An alternative form education called democratic education can be of use to us. Fahey and Hooks champion this as an emancipatory form of education, consistent with the philosophy of learning for life encapsulated in the Latin phrase above. Democratic education starts with a different assumption of student. Fahey describes children as ‘natural learners, each with distinct interests, abilities and rates of cognitive, emotional and social growth.’ For Fahey, what matters most is not ‘facts’ or ‘figures’, which will be easily forgotten, but the ‘emotional impacts’ of the educational experience and the student’s personality after school.The goal of education is to create ‘happy, healthy, well-adjusted, self-directed, self-actualizing person’. To achieve this, Fahey stipulates five principles of democratic education that are essential: tailoring education to suit the student’s ‘way’ in his or her own time; providing a safe and supportive environment that takes into account student’s emotional readiness; offering a wide range of choices to suit student’s interests and natural strengths rather than fostering coercive structural relationships; using the ‘learning to learn‘ approach instead of focusing on ‘content mastery’; creating a ‘self-governed’ community whereby students are involved in the decision-making processes that affect their learning experience.
Hooks would agree with Fahey that democratic education system is different from an authoritarian one. The former instills an excitement of learning in the student rather than forcing them to just absorb information. It encourages active, progressive learning based on critical inquiry, creativity and conversation, rather than one-way communication. It is also linked to the real world through its inclusivity as it ‘enable [sic] educators to teach and share knowledge in a manner that does not reinforce existing structures of domination (those of race, gender, class, and religious hierarchies)’. 
At this stage, it is probably hard to visualize this form of education in Indonesia.

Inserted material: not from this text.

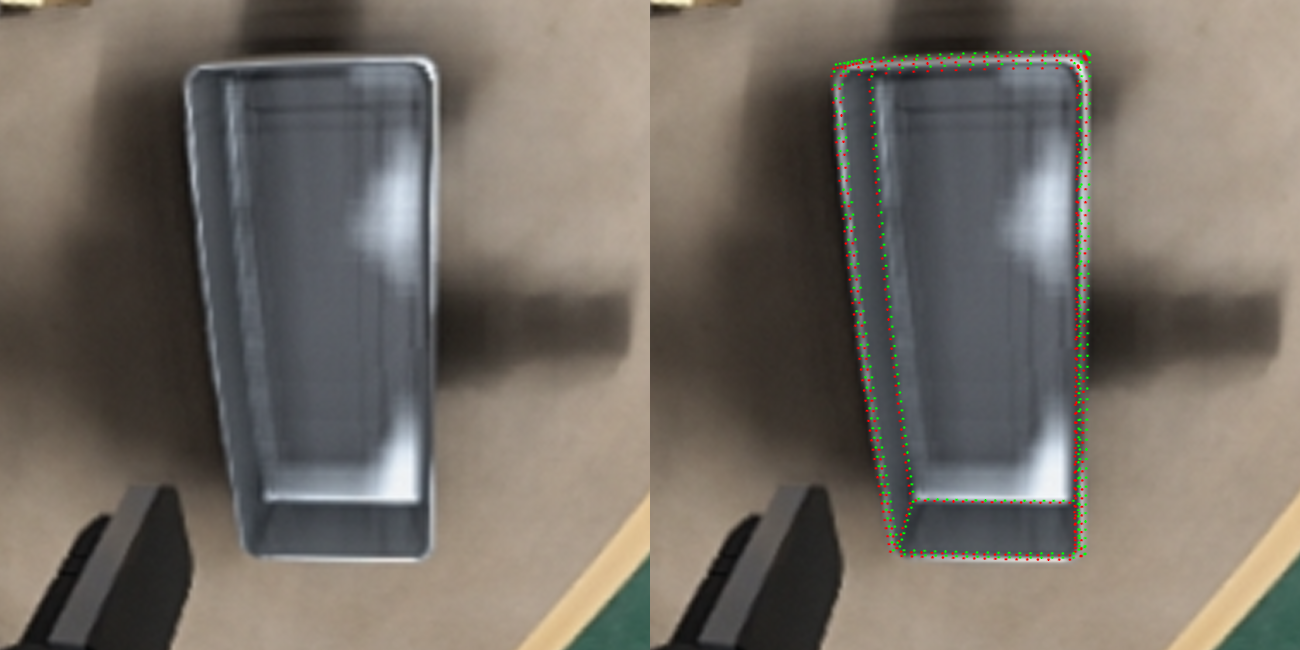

Our classroom often consists of 30 to 40 students. How are we going to tailor education to suit  each student’s way in his or her own time? How are we going to create a safe and supportive environment when the culture is of hierarchical relationship between teacher and student or between senior and junior? How are we going to create a self-governed community when students are so used to get spoon-fed by their teachers? Of course, these are valid questions that need to be taken into account. However, technical issues aside, this form of education is worth our investment as it enables us to envision a different kind of outcomes. Democratic education is geared towards preparing our young generation not only for good grades or jobs but also for life. Life in which every individual is empowered and life where diversity is appreciated and celebrated.